Анамнез: продолжительность заболевания более 3-х месяцев, наследственная предрасположенность, аномалии развития желчного пузыря и желчевыводящих путей.

КЛАССИФИКАЦИЯ ФУНКЦИОНАЛЬНЫХ РАСПОЛОЖЕНИЙ ЖЕЛЧНОГО ПУЗЫРА И СФИНКТЕРА ОДДИ (Римский III Консенсус, 2006):

Е. Функциональное расстройство желчного пузыря и сфинктера Одди

Е1. Функциональное расстройство желчного пузыря

Е2. Функциональное билиарное расстройство сфинктера Одди

Е3. Функциональное панкреатическое расстройство сфинктера Одди

По локализации:

А. Дисфункция желчного пузыря.

Б. Дисфункция сфинктера Одди.

По этиологии:

А. Первичные.

Б. Вторичные.

По функциональному состоянию:

А. Гипофункция или гиперфункция желчного пузыря.
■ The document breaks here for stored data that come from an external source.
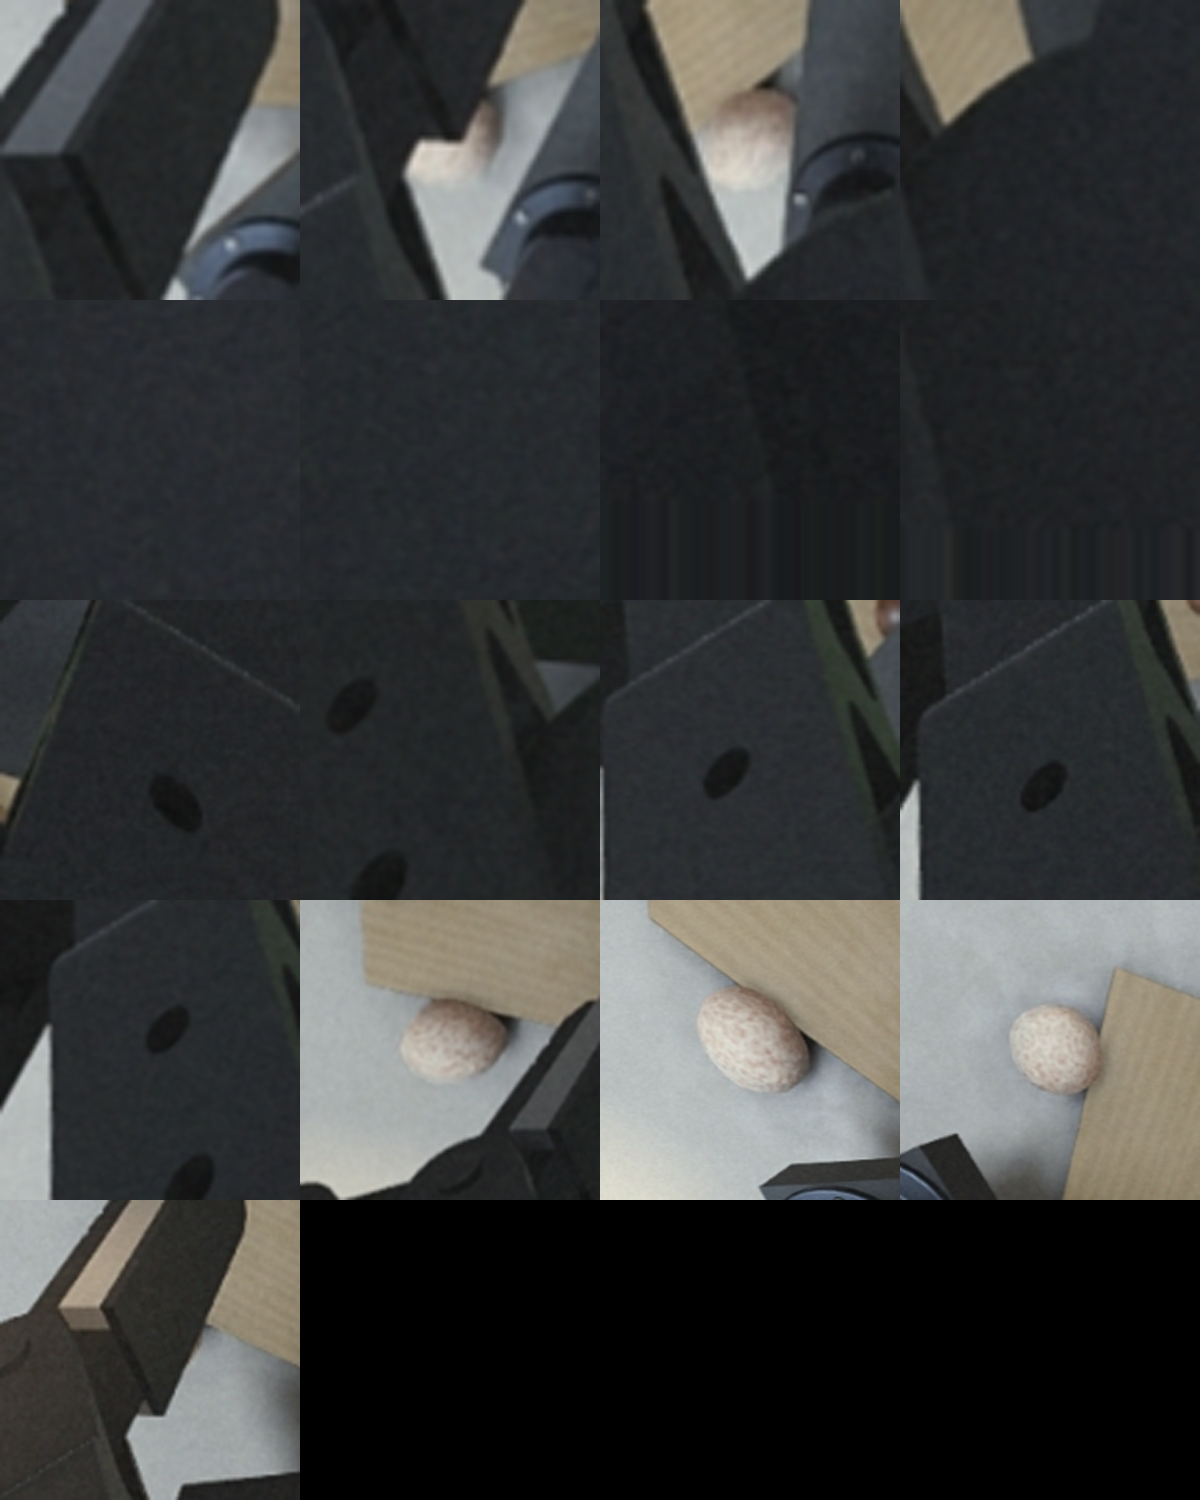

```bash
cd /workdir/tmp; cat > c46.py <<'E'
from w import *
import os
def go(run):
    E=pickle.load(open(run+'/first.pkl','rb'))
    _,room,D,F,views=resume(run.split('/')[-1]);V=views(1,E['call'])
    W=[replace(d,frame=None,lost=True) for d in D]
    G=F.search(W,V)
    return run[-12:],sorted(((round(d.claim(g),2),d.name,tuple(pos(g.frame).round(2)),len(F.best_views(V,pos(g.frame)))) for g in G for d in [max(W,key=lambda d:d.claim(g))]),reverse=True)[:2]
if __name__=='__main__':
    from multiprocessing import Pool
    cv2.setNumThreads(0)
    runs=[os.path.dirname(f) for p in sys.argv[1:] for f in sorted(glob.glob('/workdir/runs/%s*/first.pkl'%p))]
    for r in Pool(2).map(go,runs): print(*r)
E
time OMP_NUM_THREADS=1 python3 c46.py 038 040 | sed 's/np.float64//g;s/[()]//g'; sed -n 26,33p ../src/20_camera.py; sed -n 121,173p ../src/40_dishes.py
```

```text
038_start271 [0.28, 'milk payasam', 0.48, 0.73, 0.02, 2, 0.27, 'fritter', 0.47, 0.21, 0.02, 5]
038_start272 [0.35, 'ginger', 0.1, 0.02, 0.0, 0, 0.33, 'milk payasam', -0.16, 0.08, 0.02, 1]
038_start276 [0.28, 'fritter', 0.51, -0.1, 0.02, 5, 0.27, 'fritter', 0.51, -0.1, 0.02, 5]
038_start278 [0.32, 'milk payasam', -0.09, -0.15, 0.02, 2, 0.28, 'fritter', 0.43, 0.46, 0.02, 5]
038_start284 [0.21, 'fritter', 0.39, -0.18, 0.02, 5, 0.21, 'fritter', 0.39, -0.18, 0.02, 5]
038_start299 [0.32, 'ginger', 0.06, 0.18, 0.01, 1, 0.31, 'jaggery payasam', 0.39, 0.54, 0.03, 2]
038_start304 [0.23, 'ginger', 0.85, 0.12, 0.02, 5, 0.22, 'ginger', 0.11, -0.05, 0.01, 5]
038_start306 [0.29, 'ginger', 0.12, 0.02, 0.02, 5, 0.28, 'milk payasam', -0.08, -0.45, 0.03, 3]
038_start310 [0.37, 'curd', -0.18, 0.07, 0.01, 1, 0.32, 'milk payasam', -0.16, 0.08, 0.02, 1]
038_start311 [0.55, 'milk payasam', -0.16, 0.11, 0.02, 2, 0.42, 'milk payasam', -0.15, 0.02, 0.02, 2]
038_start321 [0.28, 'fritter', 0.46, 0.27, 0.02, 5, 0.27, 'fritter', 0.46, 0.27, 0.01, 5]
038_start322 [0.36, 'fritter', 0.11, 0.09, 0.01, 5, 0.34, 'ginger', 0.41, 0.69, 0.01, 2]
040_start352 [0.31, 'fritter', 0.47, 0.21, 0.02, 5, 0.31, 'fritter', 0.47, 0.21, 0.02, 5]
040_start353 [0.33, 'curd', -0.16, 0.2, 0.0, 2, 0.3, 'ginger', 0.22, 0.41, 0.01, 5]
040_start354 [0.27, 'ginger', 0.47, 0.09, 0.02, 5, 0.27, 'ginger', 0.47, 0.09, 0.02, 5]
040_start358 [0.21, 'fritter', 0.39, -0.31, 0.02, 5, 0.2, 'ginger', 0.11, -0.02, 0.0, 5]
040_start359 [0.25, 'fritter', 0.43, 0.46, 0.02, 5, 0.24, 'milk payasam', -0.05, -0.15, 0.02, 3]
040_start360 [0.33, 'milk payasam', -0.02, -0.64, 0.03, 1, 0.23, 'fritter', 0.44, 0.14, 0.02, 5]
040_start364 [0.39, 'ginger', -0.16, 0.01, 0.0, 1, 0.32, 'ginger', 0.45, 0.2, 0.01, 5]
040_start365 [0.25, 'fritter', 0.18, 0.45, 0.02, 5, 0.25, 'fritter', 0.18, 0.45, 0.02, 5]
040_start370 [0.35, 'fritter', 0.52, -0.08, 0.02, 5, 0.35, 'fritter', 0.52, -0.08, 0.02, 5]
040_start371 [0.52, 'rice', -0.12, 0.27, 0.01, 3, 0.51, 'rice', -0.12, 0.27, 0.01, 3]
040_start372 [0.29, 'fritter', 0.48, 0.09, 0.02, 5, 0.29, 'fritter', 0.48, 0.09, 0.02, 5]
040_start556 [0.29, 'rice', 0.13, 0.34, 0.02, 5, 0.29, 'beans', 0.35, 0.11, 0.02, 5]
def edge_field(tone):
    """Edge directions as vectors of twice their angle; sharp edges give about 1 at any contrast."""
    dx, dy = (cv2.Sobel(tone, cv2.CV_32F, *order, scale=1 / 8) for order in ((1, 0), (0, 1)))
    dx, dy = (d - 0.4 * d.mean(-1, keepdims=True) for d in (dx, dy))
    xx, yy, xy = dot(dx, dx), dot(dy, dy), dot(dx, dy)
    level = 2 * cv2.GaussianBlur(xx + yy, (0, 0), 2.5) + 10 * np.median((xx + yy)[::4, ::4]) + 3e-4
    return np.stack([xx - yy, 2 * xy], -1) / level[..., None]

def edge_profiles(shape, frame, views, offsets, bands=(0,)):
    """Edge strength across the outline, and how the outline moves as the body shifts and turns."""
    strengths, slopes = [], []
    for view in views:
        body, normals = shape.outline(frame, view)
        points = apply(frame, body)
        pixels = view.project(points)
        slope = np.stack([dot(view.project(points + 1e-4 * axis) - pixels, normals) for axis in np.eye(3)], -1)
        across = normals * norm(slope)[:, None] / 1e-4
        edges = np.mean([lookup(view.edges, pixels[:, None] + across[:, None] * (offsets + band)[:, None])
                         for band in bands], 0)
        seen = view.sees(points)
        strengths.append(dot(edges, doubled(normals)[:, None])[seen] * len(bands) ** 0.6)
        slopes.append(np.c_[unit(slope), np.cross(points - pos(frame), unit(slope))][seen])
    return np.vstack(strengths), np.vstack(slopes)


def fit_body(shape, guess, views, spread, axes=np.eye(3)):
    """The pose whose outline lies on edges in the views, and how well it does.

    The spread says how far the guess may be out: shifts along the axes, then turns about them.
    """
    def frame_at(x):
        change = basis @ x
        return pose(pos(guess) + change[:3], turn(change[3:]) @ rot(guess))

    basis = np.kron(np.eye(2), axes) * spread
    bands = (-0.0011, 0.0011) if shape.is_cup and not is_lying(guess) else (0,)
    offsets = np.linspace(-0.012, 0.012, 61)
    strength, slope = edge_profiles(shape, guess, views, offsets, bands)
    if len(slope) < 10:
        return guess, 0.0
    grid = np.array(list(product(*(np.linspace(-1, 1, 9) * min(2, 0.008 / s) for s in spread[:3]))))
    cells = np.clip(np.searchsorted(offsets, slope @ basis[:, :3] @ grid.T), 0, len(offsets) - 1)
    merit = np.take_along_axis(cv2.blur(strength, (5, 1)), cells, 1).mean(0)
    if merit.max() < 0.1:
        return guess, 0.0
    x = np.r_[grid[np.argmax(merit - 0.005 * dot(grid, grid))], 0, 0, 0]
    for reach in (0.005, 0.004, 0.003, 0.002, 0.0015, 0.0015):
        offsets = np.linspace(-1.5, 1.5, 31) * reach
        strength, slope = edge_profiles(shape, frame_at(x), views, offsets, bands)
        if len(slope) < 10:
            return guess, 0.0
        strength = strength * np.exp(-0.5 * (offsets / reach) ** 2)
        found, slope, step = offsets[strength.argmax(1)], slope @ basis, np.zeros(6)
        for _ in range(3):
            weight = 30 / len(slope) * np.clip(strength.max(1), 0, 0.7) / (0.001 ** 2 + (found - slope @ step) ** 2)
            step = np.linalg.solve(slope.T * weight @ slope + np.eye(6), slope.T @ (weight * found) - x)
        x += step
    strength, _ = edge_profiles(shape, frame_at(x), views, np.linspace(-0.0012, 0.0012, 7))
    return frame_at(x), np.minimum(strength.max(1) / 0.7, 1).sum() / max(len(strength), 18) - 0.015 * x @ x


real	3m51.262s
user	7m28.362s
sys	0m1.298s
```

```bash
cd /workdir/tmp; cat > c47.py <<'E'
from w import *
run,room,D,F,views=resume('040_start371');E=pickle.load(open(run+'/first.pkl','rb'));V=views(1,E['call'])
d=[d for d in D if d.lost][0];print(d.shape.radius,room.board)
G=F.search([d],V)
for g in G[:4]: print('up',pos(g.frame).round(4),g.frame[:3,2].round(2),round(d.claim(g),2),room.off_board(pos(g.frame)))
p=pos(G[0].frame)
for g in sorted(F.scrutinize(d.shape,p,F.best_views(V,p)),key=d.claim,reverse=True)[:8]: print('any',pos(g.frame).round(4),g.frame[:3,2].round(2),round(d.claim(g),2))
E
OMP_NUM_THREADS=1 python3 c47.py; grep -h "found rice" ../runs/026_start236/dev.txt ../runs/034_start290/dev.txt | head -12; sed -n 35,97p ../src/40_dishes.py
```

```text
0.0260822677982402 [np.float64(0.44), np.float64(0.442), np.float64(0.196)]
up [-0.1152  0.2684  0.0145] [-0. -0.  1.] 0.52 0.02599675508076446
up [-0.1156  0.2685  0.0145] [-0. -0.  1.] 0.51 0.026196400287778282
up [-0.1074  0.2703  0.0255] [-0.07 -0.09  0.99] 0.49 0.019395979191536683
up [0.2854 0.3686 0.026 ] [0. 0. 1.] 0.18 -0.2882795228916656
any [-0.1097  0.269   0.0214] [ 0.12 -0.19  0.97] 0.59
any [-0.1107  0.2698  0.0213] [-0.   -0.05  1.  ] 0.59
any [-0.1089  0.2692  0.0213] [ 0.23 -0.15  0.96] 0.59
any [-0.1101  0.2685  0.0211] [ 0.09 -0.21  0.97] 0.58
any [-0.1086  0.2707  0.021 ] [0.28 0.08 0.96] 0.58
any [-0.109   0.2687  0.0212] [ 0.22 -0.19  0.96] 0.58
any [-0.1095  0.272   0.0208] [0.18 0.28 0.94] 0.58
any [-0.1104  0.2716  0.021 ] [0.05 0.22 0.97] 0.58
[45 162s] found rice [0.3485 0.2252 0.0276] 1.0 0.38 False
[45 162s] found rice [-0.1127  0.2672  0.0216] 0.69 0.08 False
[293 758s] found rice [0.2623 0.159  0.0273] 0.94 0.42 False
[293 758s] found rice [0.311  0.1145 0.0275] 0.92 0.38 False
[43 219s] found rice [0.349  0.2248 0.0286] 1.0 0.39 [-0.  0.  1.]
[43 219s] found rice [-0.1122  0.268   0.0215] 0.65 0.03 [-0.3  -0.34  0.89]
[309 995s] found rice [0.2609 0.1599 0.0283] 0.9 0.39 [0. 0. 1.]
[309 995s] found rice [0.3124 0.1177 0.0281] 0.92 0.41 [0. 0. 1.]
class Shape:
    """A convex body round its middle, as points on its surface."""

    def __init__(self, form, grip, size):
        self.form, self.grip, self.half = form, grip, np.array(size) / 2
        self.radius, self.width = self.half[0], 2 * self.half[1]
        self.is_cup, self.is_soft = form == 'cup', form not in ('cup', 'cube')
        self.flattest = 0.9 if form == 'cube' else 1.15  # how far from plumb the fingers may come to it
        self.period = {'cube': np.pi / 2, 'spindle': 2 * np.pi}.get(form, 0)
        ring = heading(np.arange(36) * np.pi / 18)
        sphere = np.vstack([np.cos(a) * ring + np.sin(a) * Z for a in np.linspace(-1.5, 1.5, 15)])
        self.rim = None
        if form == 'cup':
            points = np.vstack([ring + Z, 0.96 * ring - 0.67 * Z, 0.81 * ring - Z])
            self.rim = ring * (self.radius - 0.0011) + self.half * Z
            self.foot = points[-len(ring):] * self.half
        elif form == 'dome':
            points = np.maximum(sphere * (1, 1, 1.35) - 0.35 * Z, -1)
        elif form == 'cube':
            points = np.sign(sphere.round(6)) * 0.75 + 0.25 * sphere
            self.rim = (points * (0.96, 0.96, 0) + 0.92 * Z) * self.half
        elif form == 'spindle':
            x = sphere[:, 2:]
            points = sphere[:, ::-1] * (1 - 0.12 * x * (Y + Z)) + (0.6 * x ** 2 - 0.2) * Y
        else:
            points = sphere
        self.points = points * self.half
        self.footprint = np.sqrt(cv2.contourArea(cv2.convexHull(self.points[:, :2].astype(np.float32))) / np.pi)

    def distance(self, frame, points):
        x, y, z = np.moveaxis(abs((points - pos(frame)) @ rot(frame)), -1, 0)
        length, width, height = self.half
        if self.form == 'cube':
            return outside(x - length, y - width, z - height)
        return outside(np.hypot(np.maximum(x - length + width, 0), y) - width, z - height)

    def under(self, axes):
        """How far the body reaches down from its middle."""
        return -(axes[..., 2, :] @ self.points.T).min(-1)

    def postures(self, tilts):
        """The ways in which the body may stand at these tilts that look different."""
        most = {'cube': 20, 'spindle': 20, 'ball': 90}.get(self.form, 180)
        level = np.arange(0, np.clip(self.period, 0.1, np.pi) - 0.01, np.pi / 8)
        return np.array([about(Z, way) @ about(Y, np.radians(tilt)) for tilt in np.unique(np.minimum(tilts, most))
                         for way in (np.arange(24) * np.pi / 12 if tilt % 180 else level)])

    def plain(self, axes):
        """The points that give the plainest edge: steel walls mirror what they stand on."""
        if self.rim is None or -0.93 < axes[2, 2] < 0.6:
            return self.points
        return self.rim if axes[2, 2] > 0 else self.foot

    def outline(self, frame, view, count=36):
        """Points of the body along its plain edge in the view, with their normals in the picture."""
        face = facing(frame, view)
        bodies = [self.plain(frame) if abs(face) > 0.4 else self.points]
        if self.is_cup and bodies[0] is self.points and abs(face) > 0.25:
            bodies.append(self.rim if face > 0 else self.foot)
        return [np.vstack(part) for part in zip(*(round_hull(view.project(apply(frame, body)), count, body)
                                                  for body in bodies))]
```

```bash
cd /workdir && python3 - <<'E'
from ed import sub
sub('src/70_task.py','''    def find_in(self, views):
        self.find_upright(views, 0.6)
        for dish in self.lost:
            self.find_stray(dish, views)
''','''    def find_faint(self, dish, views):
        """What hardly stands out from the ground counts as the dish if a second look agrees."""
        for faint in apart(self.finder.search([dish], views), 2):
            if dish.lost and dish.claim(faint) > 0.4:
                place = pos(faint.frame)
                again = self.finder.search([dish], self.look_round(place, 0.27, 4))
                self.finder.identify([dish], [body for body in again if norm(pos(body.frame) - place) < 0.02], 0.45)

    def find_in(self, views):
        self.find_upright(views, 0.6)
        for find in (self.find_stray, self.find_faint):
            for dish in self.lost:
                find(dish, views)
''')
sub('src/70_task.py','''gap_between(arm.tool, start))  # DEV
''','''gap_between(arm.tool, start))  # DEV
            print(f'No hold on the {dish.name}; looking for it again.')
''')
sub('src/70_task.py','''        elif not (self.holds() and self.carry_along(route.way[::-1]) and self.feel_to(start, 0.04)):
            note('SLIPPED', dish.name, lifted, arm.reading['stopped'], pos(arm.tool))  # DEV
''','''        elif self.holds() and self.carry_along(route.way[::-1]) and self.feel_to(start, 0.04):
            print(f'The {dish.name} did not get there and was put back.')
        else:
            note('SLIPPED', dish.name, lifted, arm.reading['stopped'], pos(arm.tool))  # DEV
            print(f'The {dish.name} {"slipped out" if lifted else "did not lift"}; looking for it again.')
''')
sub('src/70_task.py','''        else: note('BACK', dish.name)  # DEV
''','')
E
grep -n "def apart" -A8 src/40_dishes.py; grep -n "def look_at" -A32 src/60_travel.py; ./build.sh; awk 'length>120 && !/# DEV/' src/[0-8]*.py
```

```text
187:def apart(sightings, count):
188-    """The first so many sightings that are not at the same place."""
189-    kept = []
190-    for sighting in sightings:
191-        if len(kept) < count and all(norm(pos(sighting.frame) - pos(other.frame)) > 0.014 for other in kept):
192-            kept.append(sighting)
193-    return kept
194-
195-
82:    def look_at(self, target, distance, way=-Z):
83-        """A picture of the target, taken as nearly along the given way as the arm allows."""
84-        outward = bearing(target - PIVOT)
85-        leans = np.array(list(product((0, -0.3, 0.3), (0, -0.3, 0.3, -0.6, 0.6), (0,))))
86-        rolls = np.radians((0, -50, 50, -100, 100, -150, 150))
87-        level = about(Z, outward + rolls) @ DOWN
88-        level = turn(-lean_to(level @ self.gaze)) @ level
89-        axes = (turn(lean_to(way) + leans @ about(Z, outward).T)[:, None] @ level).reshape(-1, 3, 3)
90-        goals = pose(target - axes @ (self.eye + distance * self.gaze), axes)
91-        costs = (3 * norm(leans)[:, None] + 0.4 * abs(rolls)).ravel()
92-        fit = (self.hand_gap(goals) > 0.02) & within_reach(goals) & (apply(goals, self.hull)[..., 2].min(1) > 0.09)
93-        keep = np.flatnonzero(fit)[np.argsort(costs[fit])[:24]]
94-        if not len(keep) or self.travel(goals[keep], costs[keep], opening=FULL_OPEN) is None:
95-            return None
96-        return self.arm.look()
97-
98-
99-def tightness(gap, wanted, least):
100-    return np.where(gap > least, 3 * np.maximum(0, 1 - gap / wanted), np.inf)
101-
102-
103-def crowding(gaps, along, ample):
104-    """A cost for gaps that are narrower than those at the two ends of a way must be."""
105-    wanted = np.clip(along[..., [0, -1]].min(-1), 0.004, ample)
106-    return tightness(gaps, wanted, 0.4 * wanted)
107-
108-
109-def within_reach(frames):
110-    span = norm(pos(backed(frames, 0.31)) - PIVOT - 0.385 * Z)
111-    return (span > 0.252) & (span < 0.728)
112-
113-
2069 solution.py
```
Б. Спазм или недостаточность сфинктера Одди.

Клинические формы ФРБТ:

• гиперкинетически-гипертоническая
• гиперкинетически-гипотоническая
• гипокинетически-гипотоническая
• гипокинетически-гипертоническая (м.б. варианты сочетания с нормальным тонусом сфинктеров или кинетикой желчного пузыря).
   

Диагностика: диагноз ФРБТ (дискинезии или дисфункции билиарного тракта) определяется по совокупности жалоб, клинико-анамнестических данных, лабораторных и инструментальных методов обследования.

Последствия ДЖВП:

• нарушение оттока желчи и развитие синдрома застоя желчи;
• расстройство процессов пищеварения в тонкой кишке вследствие дефицита желчных кислот;
• развитие диспепсических проявлений: метеоризм, тошнота, непереносимость жиров, нарушение всасывания жирорастворимых витаминов, солей кальция, полиненасыщенных жирных кислот;
• нарушение стула;
• изменение коллоидной стабильности желчи и склонность к холелитиазу, тяжести в правом подреберье, что усиливается при физической нагрузке, после приема жирной пищи, сопровождается тошнотой, рвотой, горечью во рту, неустойчивым стулом.
   

Диспепсический синдром в данном случае обусловлен микробным обсеменением верхних отделов желудочно-кишечного тракта, подавлением внешнесекреторной функции поджелудочной железы, снижением ферментативной активности секрета поджелудочной железы и нарушением переваривания пищи.

Лечение

Организация режима питания: показано 4-5 разовое питание, исключаются продукты с холекинетическим действием при ФРБТ с гиперфункцией; при ФРБТ с гипофункцией целесообразно употреблять продукты с холекинетическим действием.